The Future of Travel
A piece in the Wall Street Journal in late July that explored the future of travel has been making the rounds on social media recently. The airline execs and regulators interviewed there agreed on a number of things, most important that business travel is going to be in real trouble even after the immediate dangers of COVID are past. A number also thought that leisure travel would come back “robustly” once travelers feel sufficiently safe.
I think that broad picture is probably right, but I wanted to add a few additional thoughts to consider. First, it’s important to disentangle the relative weight of leisure versus business travel from the question of the overall level of the total amount of travel. That is, are we looking at a future where people travel less overall but a greater proportion of that travel is for leisure, or will that overall level recover or surpass where it was pre-COVID?
No doubt, business travel is in trouble. Just as many in-person meetings within an organization generate the “this could have been an email” reaction, we’re looking at a future where in-person meetings across geographical distance will generate “could this be a Zoom?” considerations. (I ignore the question of what proportion of Zoom meetings also could have been an email!) Firms are going to have to think very carefully about the marginal benefits of in-person meetings involving travel compared to teleconferencing, especially as the software continues to improve and we learn to take advantage of that specific mode of interaction. Even if we assume away all health risks, can organizations really afford to pay travel expenses and sacrifice employee time when a Zoom meeting can accomplish most of the same things? And will employees be as willing to travel for business, with all of its headaches from the TSA to potential health risks to whatever health protocols stick around?

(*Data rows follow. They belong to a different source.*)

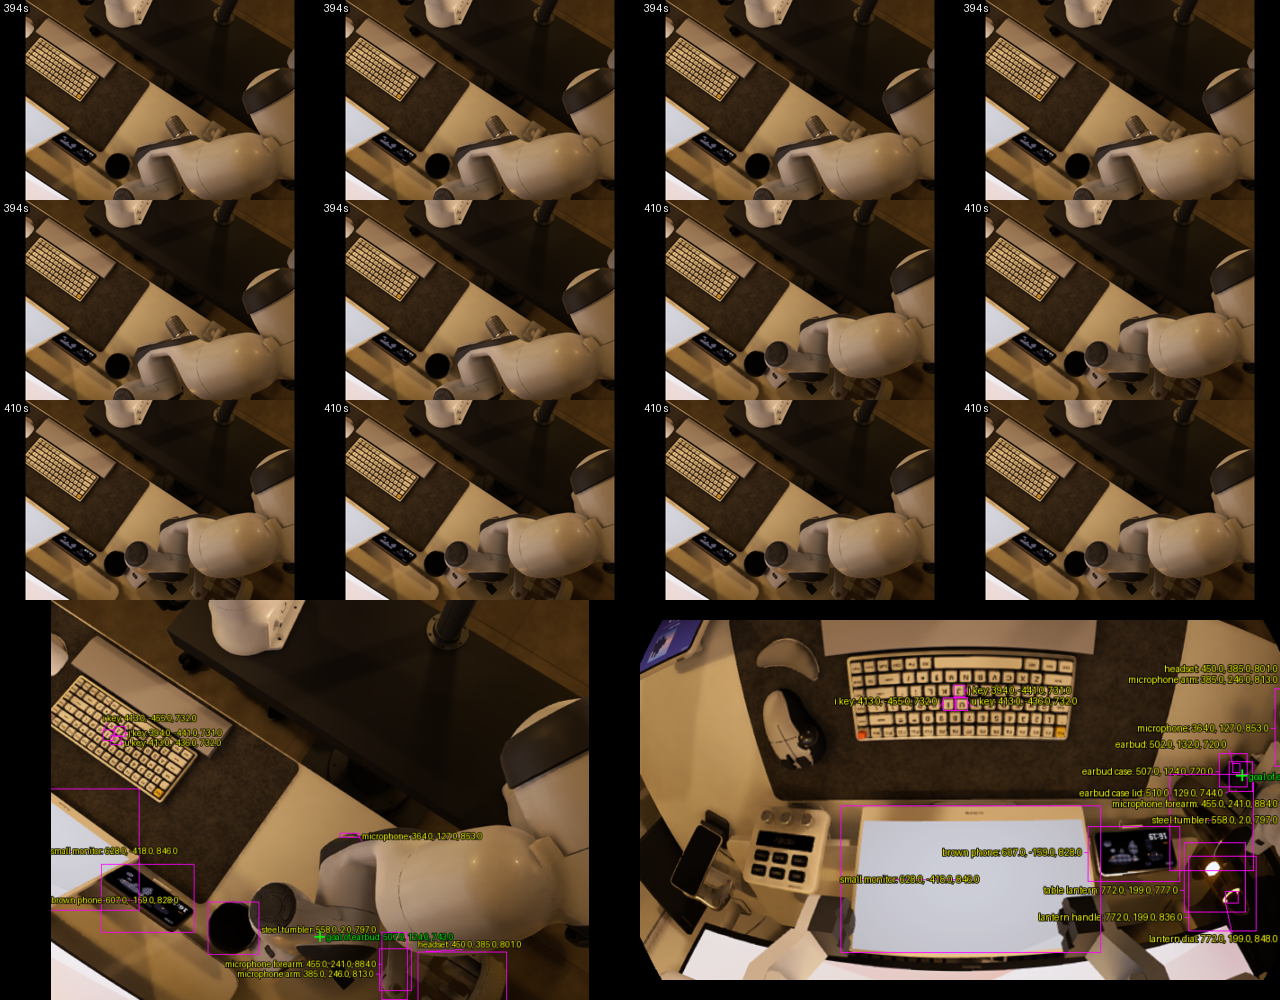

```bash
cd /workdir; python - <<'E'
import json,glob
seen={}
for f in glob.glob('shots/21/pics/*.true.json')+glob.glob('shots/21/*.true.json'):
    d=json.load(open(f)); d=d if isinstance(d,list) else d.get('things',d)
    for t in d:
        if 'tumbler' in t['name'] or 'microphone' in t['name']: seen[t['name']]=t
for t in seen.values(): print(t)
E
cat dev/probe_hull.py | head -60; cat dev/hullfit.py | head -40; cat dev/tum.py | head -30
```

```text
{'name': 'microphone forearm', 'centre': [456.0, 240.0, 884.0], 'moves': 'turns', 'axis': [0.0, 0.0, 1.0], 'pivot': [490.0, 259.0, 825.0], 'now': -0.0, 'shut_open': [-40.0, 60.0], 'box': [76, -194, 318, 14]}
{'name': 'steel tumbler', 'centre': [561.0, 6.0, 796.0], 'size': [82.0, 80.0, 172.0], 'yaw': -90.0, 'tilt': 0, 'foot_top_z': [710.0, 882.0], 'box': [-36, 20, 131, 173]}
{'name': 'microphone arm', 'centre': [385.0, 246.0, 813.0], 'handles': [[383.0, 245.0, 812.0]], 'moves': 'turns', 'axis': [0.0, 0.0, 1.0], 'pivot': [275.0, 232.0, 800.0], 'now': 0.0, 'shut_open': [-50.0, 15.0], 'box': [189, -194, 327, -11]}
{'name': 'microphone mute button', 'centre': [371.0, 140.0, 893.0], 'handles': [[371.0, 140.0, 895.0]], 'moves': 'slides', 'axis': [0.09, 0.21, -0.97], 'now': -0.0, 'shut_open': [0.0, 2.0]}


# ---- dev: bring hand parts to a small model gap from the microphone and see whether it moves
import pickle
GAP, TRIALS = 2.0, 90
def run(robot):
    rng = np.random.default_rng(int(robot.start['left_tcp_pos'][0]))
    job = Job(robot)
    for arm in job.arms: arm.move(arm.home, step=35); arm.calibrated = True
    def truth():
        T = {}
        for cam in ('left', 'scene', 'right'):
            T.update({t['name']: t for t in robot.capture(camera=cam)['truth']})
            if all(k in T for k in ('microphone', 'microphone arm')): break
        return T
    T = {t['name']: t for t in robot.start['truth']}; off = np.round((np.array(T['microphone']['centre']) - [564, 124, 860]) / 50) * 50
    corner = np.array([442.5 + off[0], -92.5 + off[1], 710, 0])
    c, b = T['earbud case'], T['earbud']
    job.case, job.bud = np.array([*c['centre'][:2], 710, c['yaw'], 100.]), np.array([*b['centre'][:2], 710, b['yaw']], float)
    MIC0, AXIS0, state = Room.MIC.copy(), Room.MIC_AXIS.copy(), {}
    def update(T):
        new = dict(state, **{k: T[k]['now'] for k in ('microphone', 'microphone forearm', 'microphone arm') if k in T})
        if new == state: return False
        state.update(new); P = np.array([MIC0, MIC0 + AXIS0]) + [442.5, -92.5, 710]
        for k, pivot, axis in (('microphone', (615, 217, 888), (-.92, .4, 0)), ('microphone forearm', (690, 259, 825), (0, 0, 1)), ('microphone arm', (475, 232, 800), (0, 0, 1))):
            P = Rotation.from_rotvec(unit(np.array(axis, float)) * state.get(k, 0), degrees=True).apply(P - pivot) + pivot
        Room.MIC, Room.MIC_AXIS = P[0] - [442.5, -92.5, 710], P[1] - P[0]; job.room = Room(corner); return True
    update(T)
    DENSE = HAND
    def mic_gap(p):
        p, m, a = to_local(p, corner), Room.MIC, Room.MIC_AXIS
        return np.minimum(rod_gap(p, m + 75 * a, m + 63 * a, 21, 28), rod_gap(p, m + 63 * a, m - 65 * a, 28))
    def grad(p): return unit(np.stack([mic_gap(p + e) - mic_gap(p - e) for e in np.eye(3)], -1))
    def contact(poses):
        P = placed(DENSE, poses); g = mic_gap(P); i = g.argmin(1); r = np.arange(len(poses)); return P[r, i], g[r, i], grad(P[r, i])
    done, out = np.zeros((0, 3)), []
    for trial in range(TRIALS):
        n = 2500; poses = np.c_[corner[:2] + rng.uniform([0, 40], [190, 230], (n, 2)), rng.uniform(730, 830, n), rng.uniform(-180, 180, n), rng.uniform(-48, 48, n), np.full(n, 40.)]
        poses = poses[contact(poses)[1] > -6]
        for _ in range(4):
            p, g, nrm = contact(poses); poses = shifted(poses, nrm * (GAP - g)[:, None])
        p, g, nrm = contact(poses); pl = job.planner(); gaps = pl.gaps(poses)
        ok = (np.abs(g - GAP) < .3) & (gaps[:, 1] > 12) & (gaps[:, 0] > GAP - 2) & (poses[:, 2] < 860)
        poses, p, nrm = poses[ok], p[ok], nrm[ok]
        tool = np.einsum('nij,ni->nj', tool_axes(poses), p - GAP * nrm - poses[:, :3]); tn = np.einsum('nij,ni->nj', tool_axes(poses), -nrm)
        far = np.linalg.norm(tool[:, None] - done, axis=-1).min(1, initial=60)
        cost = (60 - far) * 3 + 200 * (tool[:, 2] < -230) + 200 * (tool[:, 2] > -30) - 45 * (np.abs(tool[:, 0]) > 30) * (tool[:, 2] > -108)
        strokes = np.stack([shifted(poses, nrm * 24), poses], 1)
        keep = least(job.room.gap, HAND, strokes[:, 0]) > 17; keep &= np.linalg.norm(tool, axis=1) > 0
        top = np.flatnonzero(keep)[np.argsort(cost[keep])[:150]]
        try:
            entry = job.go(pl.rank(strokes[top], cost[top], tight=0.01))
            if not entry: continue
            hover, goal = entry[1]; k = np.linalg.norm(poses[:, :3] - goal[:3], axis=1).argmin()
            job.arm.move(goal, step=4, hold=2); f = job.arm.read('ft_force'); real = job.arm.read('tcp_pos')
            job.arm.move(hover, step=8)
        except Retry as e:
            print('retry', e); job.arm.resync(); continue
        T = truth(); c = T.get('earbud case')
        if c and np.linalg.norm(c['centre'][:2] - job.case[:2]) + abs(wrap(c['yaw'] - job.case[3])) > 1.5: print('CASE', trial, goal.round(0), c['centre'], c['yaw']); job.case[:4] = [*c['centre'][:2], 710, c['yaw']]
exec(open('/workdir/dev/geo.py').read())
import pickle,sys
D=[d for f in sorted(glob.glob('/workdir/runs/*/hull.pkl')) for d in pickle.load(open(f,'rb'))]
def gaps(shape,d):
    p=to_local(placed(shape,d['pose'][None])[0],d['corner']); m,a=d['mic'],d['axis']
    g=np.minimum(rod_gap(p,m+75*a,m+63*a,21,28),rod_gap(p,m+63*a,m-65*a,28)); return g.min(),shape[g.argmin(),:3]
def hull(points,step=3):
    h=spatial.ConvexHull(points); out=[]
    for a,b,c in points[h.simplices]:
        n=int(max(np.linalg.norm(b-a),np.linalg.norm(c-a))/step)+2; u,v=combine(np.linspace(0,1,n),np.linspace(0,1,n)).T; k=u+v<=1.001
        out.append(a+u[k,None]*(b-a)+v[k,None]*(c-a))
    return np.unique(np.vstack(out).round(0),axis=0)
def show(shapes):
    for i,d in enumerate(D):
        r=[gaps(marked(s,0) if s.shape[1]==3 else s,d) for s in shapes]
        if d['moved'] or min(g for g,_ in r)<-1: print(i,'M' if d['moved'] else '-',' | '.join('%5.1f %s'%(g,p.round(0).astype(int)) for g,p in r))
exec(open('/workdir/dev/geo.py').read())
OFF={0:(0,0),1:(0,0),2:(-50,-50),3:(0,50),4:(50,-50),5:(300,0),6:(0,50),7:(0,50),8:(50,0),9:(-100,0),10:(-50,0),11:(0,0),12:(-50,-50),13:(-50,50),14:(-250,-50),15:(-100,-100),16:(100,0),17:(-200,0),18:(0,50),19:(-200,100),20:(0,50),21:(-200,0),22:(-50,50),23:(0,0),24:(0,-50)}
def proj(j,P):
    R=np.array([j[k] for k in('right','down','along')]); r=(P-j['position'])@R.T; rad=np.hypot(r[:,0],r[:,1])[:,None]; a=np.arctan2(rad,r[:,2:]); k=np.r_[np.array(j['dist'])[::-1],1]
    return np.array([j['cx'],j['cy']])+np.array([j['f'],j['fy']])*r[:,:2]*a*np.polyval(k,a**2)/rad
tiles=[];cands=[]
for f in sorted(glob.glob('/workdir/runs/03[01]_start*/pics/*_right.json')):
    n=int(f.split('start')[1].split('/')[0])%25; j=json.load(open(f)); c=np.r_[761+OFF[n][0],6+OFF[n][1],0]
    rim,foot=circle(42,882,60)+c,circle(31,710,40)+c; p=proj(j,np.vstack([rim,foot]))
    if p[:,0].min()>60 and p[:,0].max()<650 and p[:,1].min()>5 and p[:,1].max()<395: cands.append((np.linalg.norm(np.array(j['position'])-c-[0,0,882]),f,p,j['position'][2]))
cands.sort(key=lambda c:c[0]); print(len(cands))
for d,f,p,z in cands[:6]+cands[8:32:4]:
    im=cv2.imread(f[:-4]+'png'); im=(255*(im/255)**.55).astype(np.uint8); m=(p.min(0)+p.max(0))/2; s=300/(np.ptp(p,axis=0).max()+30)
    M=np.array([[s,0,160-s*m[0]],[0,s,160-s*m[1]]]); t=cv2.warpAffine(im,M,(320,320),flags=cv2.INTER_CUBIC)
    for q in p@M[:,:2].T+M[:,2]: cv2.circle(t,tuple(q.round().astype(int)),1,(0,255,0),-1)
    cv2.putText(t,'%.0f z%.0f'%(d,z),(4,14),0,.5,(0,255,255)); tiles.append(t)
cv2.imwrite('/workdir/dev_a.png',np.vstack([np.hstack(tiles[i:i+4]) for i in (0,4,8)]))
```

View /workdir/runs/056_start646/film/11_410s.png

The WSJ piece suggests this will raise the cost of leisure travel, especially by air, as sellers lose the segment of their market that would pay high prices. That seems right, but the elasticity of demand might matter here. Leisure travelers are more price-elastic with respect to airfares, and if air travel becomes more of a hassle, the full cost of flying will quickly get prohibitive. Many folks have become used to driving longer distances the last few months, and the car might look like a better option on an increasingly large margin. Car rental places may have to re-orient their business more toward leisure travelers.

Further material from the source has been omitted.